Candidate formulation (if applicable)

Compounds: No compound, medication, or supplement formulation is proposed. The output is a research formulation: Nocturnal Light Context Map.

Target population: Women with active cycles and variable luteal sleep, women with possible PCOS/insulin resistance and high nocturnal digital exposure, and women in early perimenopause with awakenings/heat. In postmenopause, the reading would be sleep/metabolism/vasomotor, not cycle.

Complementary mechanisms: Light load, melatonin-progesterone synchrony, food-melatonin collision, and sleep/food/phase coherence form a map of endocrine night, not a therapeutic recommendation.

Requires validation: First, within-person correlation with sleep/symptoms for 90 days. Second, a study with light sensor + aMT6s before claiming that the proxy estimates melatonin.

Individual variability

Light response varies by age, sex, season, prior light, retina, and chronotype. Vidafar 2024 suggests greater female sensitivity to bright light but not to dim/moderate light; Fazlali 2025 shows that winter may increase light sensitivity. This means rigid universal thresholds should not be used. A medium-brightness screen in winter, after an indoor day without sunlight, can weigh more than the same screen after a day with high natural light.

Genetically, variants in OPN4, PER3, CLOCK, ARNTL/BMAL1, CRY1/2, and MTNR1B could modulate light sensitivity, circadian phase, melatonin response, and nocturnal metabolism. Women with a strong drop in AM energy after late screens, high latency, and repeatedly delayed sleep midpoint could be "light-sensitive." If they also have insulin resistance, the metabolic cost of a shifted night may be greater.

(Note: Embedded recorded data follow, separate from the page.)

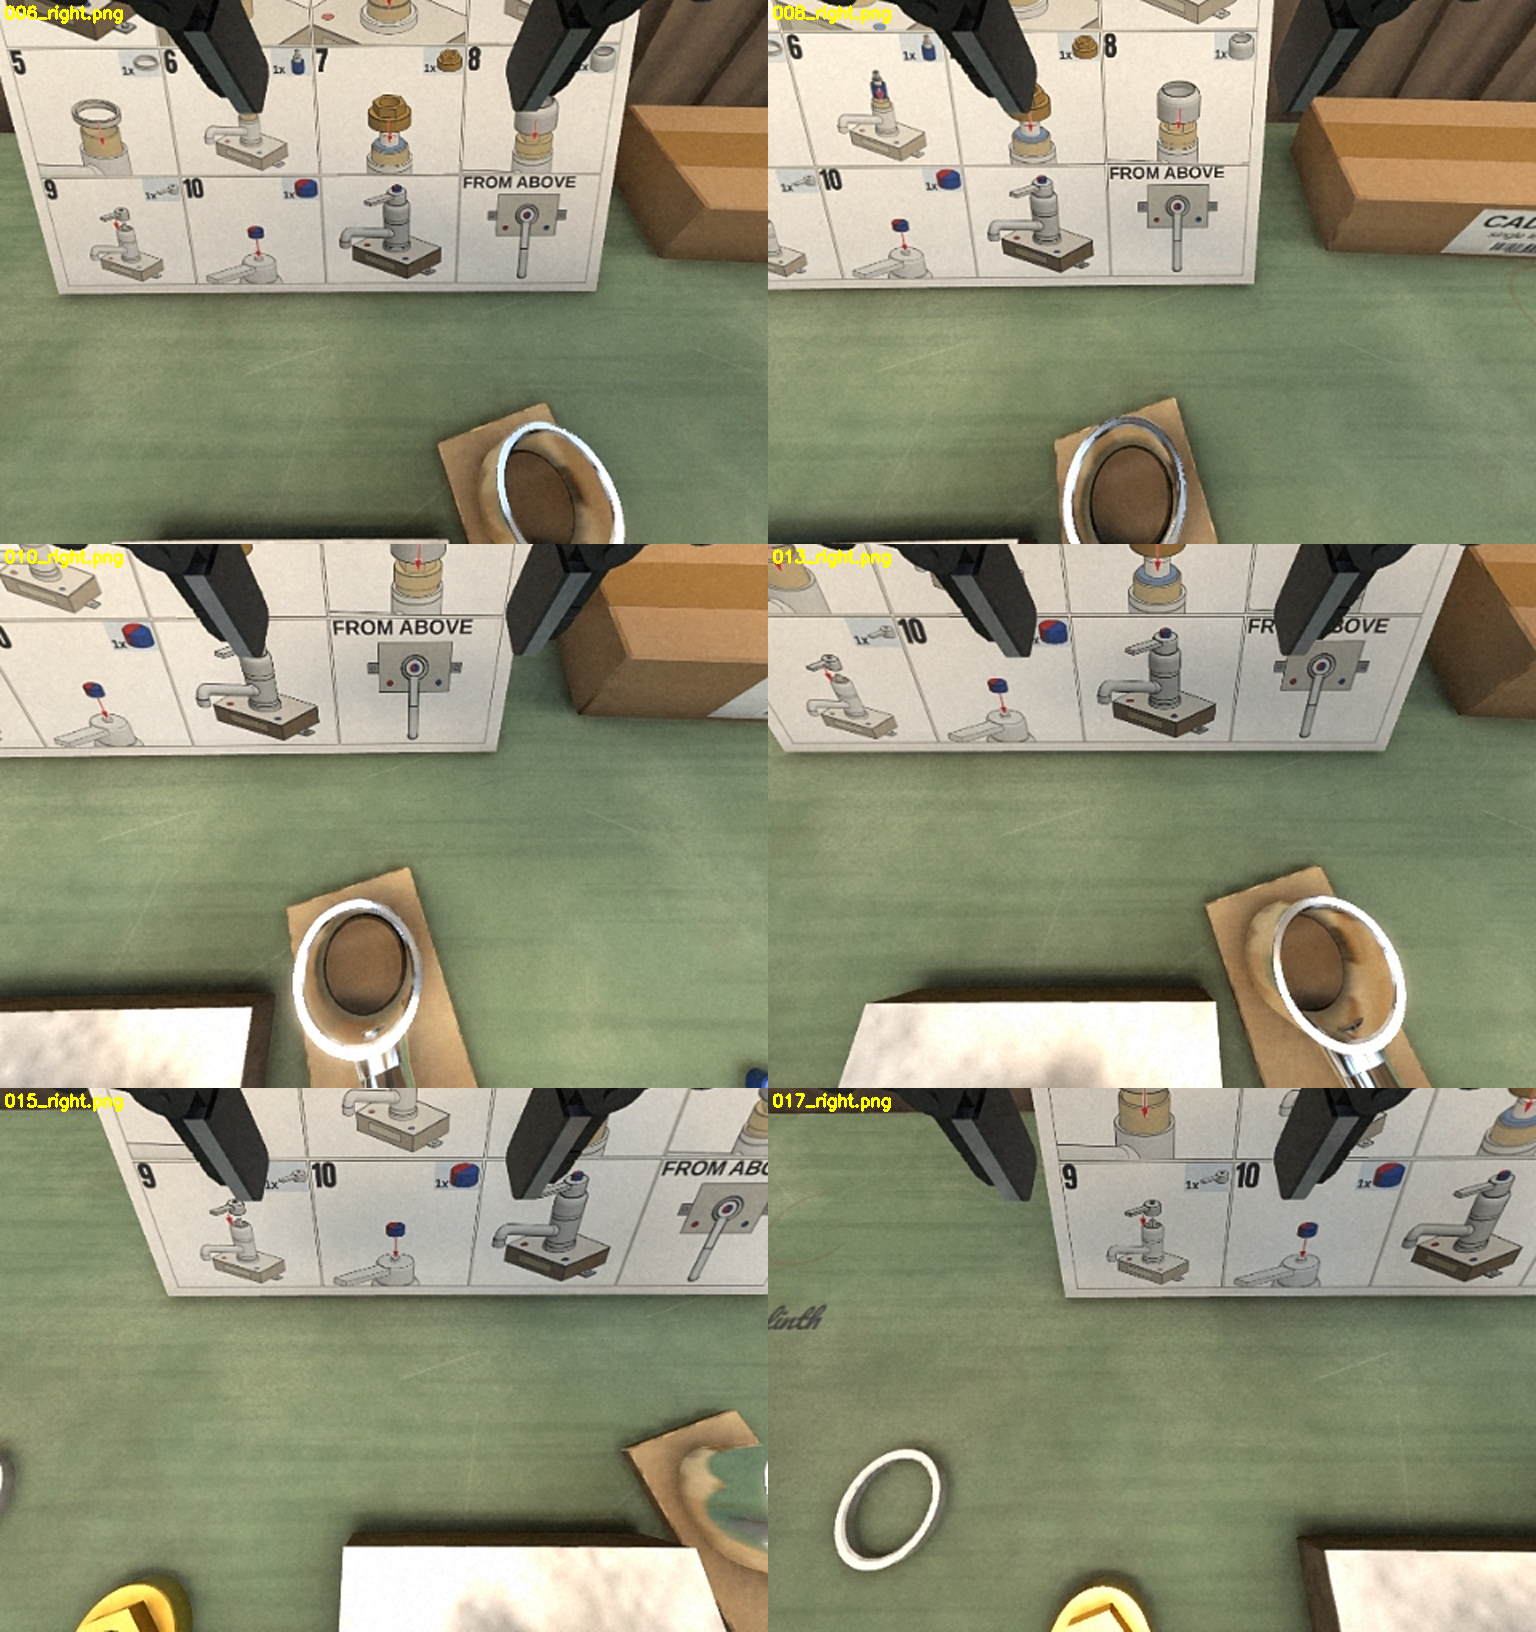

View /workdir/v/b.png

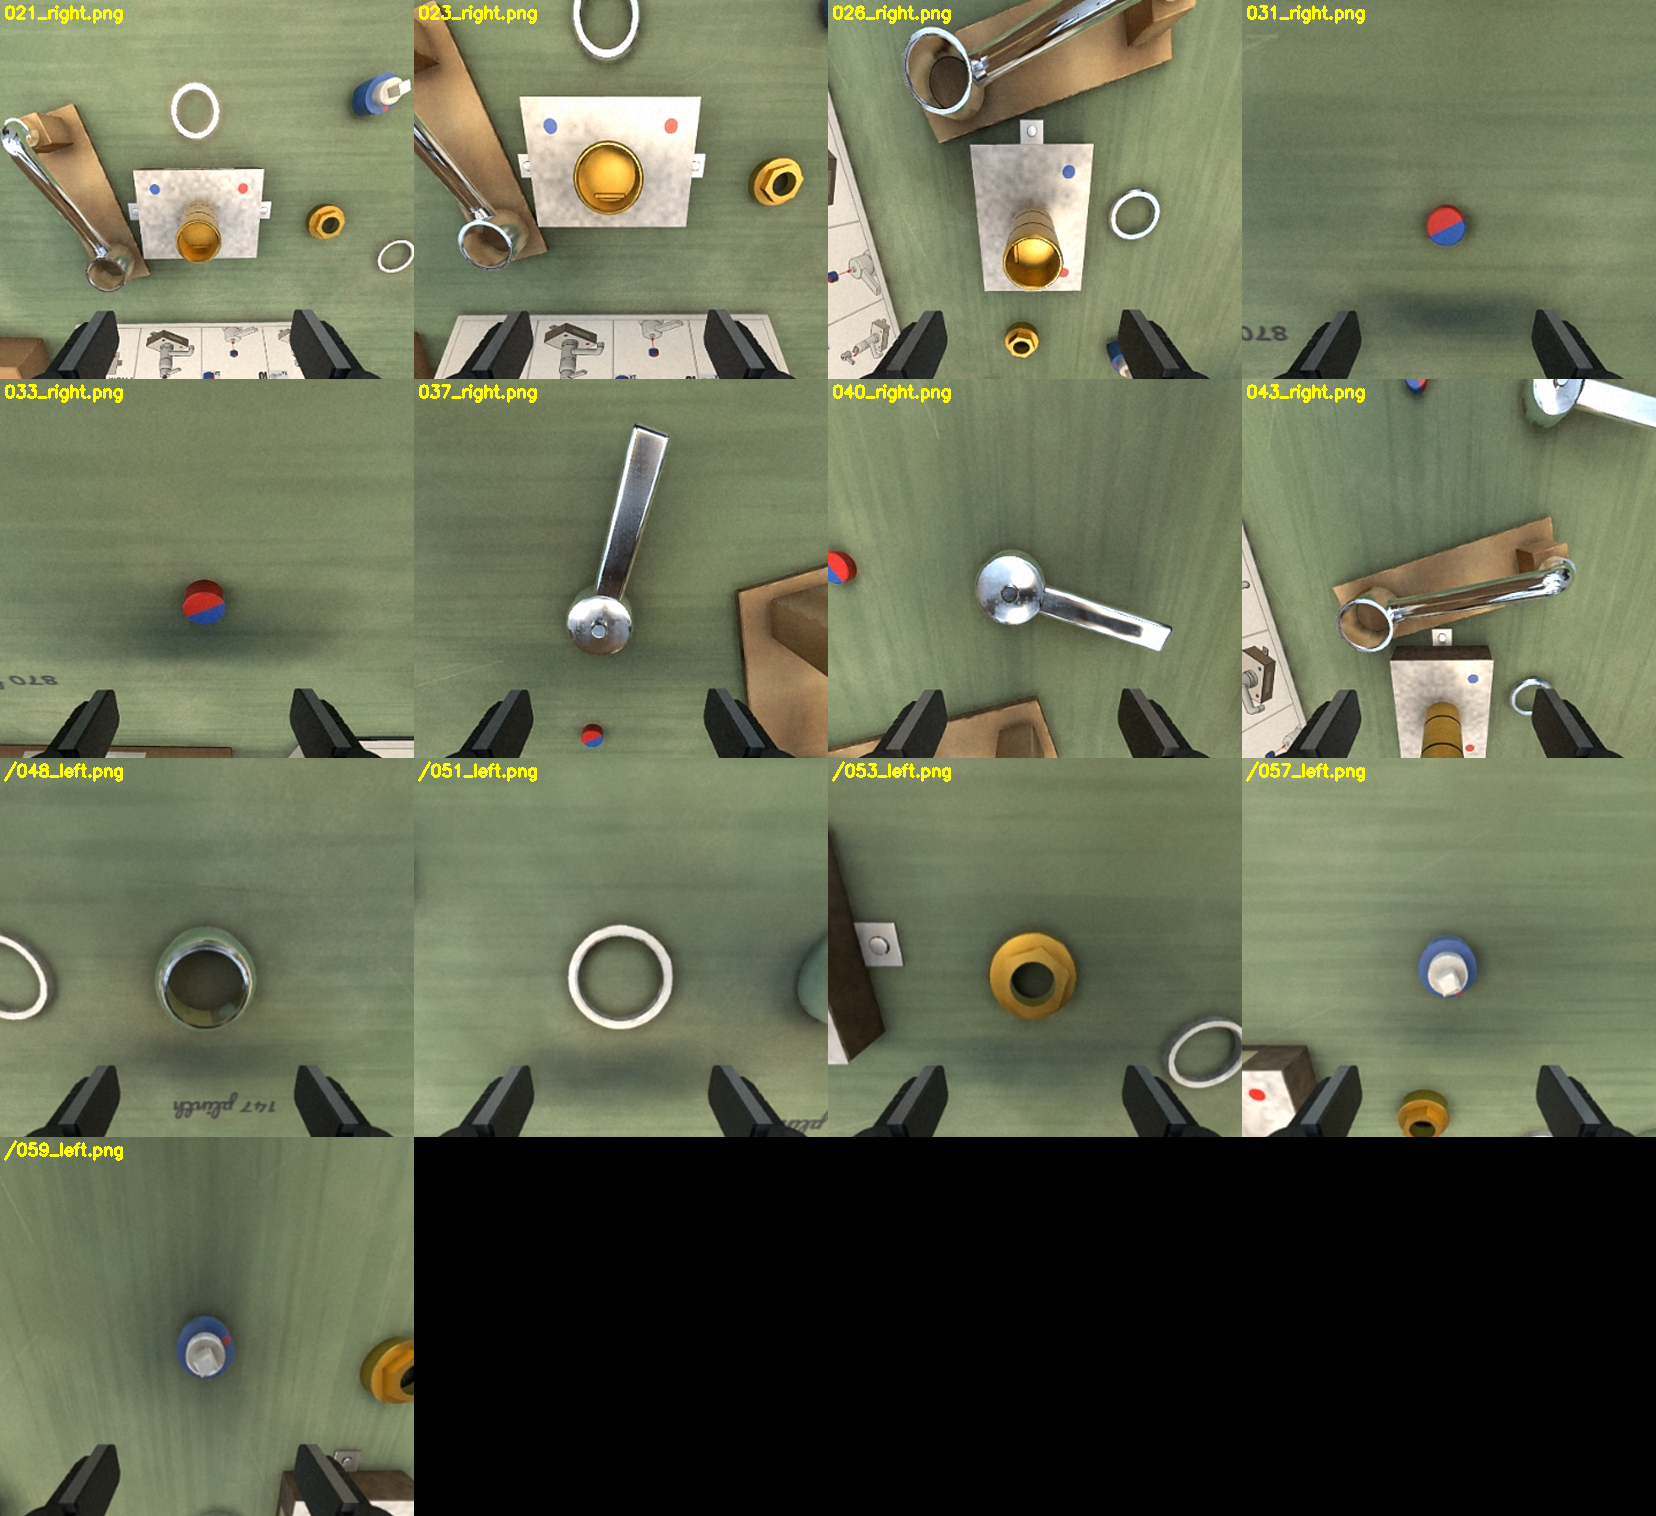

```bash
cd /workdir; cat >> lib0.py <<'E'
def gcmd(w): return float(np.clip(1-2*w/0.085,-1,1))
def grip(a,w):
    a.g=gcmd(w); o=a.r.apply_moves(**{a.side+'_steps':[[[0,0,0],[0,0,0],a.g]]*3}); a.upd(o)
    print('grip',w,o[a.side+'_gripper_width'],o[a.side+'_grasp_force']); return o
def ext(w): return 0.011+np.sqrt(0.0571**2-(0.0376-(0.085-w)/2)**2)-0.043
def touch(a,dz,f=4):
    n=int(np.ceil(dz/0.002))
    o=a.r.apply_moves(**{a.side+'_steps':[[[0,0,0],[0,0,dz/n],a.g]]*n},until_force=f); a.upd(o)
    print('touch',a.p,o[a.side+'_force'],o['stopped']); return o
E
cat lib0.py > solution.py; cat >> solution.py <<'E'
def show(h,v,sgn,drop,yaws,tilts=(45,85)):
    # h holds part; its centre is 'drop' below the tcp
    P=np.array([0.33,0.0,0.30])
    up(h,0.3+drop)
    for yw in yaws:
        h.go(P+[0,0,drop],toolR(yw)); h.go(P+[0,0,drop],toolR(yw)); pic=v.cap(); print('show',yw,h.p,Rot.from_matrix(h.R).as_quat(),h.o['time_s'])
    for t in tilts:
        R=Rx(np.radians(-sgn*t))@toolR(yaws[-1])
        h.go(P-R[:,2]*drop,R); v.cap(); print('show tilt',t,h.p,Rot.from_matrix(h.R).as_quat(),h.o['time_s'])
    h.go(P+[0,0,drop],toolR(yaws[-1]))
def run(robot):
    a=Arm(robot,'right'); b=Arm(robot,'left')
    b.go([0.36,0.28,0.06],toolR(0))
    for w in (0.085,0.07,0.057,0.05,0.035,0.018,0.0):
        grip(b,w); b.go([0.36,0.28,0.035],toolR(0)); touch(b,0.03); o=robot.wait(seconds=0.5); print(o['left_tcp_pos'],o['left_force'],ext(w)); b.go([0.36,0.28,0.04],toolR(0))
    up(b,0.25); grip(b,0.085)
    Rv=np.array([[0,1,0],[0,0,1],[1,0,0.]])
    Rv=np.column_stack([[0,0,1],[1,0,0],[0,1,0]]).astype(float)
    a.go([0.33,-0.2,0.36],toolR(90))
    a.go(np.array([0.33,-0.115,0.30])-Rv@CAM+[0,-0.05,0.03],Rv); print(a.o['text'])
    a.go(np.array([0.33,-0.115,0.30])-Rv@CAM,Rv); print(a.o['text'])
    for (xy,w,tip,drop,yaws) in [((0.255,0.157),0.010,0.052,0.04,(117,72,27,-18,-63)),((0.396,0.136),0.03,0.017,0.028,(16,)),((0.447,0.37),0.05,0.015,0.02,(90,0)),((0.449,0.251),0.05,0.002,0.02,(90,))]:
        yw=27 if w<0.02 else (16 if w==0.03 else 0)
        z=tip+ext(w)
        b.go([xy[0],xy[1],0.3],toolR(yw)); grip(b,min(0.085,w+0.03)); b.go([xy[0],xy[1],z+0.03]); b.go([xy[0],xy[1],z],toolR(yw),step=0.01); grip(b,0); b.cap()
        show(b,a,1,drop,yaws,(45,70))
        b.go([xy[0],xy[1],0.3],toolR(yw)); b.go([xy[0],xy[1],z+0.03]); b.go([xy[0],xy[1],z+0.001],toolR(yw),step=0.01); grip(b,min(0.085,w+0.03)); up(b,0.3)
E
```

Hormonal stage redefines the cost. In women with active cycles, high nocturnal melanopic load may appear as PMS/luteal insomnia and a more variable cycle. In PCOS, it may amplify chronometabolic misalignment by sustaining late eating and delayed sleep. In perimenopause, the same pattern may appear as heat awakenings, nocturnal anxiety, and AM fatigue. In postmenopause, the reading would be sleep/metabolism/vasomotor, not cycle.

There is also social variability. Urban LATAM normalizes late dinner, phone in bed, illuminated bedrooms, and long workdays. The scientific objective is not to blame habits; it is to detect nights when the darkness signal probably did not exist. That distinction avoids turning chronobiology into moralism.